JIM BARNA LOG SYSTEMS v. GENERAL CAS. INS., 91A02-0211-CV-961.

Decision Date17 July 2003
Docket NumberNo. 91A02-0211-CV-961.,91A02-0211-CV-961.
PartiesJIM BARNA LOG SYSTEMS MIDWEST, INC., and Peter Rosi, Appellants-Plaintiffs, v. GENERAL CASUALTY INSURANCE COMPANY OF WISCONSIN, and Hoosier Insurance Company, Appellees-Defendants.
CourtIndiana Appellate Court

Jerome L. Withered, Withered & Corrigan, Lafayette, IN, Attorney for Appellants.

John T. Hume III, Theodore J. Blanford, Hume Smith Geddes Green & Simmons, Indianapolis, IN, Attorneys for Appellees.

OPINION

SHARPNACK, Judge.

Jim Barna Log Systems Midwest, Inc. ("Barna Log") and Peter Rosi appeal the trial court's grant of summary judgment to Hoosier Insurance Company and General Casualty Insurance Company of Wisconsin (collectively "Insurers") and denial of motion for summary judgment filed by Barna Log and Rosi. Barna Log and Rosi raise one issue, which we restate as whether the trial court erred by granting Insurer's motion for summary judgment and by denying Barna Log's and Rosi's motion for summary judgment. We affirm.

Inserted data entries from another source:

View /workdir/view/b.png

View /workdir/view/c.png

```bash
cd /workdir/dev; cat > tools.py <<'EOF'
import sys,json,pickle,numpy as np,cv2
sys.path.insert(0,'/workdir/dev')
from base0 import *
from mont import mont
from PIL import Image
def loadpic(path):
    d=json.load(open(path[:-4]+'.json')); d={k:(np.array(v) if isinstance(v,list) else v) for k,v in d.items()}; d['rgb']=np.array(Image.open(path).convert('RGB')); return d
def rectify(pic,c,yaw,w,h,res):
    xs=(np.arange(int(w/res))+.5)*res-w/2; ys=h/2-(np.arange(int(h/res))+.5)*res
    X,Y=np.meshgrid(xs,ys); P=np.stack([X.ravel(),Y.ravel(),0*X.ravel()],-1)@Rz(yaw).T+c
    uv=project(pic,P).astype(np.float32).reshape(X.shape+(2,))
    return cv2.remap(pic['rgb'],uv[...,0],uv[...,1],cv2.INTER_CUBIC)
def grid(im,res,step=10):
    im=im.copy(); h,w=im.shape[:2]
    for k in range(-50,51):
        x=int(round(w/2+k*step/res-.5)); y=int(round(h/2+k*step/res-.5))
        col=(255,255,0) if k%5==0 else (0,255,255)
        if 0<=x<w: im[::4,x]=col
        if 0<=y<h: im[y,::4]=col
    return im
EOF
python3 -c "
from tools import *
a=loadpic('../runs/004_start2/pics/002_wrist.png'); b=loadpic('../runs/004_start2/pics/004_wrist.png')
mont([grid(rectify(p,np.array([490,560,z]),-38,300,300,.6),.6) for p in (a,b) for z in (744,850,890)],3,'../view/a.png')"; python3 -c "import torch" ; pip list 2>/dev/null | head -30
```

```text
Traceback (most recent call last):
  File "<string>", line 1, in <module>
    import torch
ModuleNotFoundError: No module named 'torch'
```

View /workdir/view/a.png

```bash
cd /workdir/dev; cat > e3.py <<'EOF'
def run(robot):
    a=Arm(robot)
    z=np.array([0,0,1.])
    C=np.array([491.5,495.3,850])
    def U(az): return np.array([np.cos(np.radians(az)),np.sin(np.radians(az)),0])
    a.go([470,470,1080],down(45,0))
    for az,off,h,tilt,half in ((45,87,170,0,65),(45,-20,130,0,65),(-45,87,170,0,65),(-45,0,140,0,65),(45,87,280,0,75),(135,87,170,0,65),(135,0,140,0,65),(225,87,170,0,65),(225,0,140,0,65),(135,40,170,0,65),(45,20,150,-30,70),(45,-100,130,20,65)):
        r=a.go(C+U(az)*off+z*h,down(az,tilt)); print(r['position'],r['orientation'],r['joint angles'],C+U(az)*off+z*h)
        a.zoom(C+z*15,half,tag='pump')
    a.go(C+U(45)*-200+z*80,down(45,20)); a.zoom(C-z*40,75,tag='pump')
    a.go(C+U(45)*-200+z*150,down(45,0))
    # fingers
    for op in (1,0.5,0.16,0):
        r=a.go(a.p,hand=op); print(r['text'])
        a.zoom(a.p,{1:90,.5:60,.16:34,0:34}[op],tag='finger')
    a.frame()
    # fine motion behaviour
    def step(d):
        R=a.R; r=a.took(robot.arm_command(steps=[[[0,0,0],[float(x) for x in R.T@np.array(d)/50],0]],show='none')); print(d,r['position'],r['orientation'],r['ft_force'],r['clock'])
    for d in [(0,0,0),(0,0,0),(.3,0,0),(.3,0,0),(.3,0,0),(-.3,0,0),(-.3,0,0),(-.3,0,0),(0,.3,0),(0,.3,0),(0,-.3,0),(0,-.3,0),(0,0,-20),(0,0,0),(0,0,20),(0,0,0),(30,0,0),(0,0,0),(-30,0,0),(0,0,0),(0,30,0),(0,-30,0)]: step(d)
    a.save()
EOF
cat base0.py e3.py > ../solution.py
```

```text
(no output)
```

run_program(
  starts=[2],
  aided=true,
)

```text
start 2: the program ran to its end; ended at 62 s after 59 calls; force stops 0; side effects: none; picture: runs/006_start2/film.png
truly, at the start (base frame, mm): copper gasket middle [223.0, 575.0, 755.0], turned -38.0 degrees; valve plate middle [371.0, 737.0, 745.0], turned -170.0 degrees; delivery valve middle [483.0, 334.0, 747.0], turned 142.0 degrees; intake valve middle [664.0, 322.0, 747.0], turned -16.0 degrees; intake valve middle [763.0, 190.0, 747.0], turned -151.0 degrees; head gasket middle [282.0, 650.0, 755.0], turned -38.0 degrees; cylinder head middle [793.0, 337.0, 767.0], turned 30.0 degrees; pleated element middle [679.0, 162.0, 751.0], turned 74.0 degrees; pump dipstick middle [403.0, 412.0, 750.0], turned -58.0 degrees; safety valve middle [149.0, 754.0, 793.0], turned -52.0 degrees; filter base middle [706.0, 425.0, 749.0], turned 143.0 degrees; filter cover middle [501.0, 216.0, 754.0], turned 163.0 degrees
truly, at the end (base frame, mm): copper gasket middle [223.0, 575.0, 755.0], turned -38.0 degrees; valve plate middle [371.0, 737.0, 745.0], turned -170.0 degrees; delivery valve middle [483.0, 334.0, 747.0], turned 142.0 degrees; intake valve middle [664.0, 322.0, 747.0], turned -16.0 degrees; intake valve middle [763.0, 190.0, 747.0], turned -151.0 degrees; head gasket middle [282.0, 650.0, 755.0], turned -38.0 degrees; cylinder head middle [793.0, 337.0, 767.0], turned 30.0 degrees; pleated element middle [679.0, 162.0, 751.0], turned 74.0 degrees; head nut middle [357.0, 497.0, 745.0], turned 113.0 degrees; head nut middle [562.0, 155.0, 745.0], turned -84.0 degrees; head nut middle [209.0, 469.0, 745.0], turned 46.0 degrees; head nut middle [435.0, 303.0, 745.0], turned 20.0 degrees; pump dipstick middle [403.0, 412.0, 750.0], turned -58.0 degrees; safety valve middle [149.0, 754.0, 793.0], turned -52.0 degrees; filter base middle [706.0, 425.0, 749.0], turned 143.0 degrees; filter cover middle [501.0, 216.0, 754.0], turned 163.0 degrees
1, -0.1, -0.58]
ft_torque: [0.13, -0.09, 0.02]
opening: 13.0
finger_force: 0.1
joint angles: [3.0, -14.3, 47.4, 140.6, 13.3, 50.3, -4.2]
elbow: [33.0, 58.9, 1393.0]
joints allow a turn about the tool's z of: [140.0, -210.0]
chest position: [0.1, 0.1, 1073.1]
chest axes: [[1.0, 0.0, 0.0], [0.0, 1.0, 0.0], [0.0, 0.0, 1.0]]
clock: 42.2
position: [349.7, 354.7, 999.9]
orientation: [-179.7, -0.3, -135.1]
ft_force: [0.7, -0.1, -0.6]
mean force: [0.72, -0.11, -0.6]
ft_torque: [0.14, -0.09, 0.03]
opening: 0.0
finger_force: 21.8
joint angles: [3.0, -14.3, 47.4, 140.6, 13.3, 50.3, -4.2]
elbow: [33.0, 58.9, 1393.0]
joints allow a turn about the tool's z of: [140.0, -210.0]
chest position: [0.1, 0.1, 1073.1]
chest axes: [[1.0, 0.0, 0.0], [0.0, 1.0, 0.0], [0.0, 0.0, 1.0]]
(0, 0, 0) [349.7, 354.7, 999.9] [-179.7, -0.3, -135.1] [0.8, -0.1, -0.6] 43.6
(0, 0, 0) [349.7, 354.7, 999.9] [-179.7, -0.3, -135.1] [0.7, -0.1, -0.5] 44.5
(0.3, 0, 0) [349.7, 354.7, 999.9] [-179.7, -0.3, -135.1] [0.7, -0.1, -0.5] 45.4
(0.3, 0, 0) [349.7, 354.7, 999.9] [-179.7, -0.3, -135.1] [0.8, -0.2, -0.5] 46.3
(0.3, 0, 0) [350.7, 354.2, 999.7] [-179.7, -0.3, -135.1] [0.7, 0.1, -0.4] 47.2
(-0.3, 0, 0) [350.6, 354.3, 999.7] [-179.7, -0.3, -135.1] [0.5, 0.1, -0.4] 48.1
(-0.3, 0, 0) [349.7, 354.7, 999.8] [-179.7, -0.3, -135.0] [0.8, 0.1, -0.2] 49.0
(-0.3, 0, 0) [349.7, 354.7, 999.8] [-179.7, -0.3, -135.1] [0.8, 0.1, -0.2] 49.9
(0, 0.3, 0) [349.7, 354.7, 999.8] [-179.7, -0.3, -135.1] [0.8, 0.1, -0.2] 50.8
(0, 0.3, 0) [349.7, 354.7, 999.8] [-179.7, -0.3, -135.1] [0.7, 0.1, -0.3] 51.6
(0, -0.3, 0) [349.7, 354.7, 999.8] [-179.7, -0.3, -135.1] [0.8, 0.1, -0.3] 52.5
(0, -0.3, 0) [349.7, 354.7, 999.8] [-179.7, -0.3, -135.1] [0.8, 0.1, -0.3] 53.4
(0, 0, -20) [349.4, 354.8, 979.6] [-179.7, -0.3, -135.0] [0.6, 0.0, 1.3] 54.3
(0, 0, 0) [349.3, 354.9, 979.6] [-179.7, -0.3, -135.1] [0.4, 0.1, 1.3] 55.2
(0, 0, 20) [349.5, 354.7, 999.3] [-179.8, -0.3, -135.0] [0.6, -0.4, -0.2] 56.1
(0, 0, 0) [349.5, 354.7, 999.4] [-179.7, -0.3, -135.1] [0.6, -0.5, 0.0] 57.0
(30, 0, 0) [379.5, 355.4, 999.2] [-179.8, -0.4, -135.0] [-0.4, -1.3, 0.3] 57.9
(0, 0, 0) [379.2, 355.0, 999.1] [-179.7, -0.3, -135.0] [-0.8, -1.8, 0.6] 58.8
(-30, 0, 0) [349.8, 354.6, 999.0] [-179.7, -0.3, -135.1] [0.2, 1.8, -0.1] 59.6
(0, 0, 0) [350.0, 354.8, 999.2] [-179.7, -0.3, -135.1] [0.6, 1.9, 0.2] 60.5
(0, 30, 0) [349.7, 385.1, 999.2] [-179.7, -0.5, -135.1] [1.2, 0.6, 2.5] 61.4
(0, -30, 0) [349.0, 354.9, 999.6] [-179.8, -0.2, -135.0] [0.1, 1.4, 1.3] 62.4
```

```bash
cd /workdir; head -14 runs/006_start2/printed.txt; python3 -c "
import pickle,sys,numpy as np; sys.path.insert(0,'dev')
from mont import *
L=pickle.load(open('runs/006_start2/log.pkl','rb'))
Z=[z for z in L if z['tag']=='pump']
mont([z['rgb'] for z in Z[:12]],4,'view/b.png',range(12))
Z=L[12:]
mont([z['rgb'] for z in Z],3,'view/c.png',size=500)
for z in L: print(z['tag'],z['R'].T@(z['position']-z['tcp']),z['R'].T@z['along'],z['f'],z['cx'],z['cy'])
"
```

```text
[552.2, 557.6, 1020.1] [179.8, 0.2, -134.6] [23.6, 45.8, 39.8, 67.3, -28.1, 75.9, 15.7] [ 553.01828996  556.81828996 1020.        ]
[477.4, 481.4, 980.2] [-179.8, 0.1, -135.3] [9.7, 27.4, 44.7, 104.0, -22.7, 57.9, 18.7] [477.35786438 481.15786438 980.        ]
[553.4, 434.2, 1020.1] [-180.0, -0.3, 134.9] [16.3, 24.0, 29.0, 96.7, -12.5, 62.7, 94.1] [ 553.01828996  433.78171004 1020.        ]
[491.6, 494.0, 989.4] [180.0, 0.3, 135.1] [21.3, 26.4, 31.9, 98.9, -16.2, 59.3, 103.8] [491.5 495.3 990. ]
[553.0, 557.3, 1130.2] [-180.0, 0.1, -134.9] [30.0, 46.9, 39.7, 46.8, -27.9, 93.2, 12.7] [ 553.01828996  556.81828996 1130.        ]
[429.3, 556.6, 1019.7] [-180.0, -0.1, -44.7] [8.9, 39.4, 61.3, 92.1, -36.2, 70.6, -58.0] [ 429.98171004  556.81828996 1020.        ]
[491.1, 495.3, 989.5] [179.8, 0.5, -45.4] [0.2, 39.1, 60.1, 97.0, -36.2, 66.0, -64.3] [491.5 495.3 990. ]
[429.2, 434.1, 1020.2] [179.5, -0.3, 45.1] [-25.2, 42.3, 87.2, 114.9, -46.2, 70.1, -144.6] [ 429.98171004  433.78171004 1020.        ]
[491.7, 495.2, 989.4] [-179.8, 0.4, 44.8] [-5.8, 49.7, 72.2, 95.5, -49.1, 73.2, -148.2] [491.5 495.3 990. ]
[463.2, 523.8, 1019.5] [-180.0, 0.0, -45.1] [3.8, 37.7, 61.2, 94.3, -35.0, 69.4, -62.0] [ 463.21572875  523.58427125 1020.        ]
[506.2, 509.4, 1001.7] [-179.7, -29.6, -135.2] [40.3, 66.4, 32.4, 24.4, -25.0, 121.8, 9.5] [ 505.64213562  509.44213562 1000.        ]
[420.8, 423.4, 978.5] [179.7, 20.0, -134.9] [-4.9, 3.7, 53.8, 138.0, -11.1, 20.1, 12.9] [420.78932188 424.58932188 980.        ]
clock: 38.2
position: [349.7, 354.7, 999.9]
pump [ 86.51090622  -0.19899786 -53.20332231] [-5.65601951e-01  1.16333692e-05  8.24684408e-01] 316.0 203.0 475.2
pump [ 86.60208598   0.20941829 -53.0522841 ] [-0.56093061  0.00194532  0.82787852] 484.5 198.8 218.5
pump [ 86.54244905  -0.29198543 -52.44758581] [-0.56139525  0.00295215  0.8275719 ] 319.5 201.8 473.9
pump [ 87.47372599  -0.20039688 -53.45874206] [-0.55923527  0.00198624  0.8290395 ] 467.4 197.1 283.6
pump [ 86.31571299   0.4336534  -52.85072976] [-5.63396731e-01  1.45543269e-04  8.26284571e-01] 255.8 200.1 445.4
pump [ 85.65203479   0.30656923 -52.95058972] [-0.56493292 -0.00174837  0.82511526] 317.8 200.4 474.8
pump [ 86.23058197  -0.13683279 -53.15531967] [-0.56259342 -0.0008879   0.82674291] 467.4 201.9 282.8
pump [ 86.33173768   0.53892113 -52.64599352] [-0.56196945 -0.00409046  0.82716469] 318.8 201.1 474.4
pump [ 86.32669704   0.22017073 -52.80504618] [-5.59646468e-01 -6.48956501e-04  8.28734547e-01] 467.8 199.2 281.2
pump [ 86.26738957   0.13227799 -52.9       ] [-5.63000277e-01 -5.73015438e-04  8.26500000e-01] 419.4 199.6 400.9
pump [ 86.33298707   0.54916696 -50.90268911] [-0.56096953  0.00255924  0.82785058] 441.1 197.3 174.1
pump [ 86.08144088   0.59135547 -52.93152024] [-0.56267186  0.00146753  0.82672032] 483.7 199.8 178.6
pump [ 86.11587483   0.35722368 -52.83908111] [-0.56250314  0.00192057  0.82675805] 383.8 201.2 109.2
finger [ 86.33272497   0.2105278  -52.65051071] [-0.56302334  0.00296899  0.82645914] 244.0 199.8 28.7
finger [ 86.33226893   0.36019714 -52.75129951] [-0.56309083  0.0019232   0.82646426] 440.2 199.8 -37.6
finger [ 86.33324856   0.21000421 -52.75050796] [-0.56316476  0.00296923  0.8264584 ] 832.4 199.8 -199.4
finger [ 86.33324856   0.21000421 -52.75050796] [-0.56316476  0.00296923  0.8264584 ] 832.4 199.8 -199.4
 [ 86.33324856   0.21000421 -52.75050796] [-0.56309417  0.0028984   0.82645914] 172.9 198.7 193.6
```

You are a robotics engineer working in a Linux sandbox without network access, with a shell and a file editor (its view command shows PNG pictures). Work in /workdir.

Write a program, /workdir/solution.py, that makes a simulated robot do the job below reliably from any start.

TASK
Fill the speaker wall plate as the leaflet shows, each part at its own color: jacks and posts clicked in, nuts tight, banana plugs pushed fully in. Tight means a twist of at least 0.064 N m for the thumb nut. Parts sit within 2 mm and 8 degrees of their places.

The relevant facts designated by the parties follow. Barna Log is a seller/distributor of log home packages manufactured by Barna and Company. On July 23, 2000, Mark Grott and Barbara Grott (collectively "the Grotts") signed a contract with Barna Log for the purchase of a log home package. Rosi, acting as an agent and representative of Barna Log, contracted with the Grotts for the sale of the log home package. Barna Log hired Jerry Myers to build the Grotts' log home. On March 1, 2002, the Grotts filed a complaint against Barna Log, Barna and Company, Myers, and Rosi ("Grotts' Complaint"). The complaint included five counts, which provided, in pertinent part, that:

COUNT I
* * * * * *

16. Barna Log breached its duty to Grott by negligently, carelessly, and intentionally recommending, providing, and hiring an incompetent and unqualified builder with little or no experience in constructing log homes.

* * * * * *

19. As a direct and proximate result of the defendants' negligence, Grott suffered damages, incurred expenses, interest and costs.

20. Rosi and [Barna Log] are jointly and severally liable for the negligence as Rosi and [Barna Log] were jointly engaged in the operation of a corporation which is merely the alter ego of its officer, director, and shareholder, which failed to observe corporate formalities, which engaged in misleading conduct, which maintained inadequate records, which co-mingled funds and identities, and which is undercapitalized.

COUNT II
* * * * * *

22. The defendants breached their contract with Grott by failing to provide the materials set forth in the purchase agreement, substituting inferior and defective materials for the materials bargained for by Grott, failing to provide all of the components of the log home package bargained for by Grott, and providing specifications for a structurally unsound log home.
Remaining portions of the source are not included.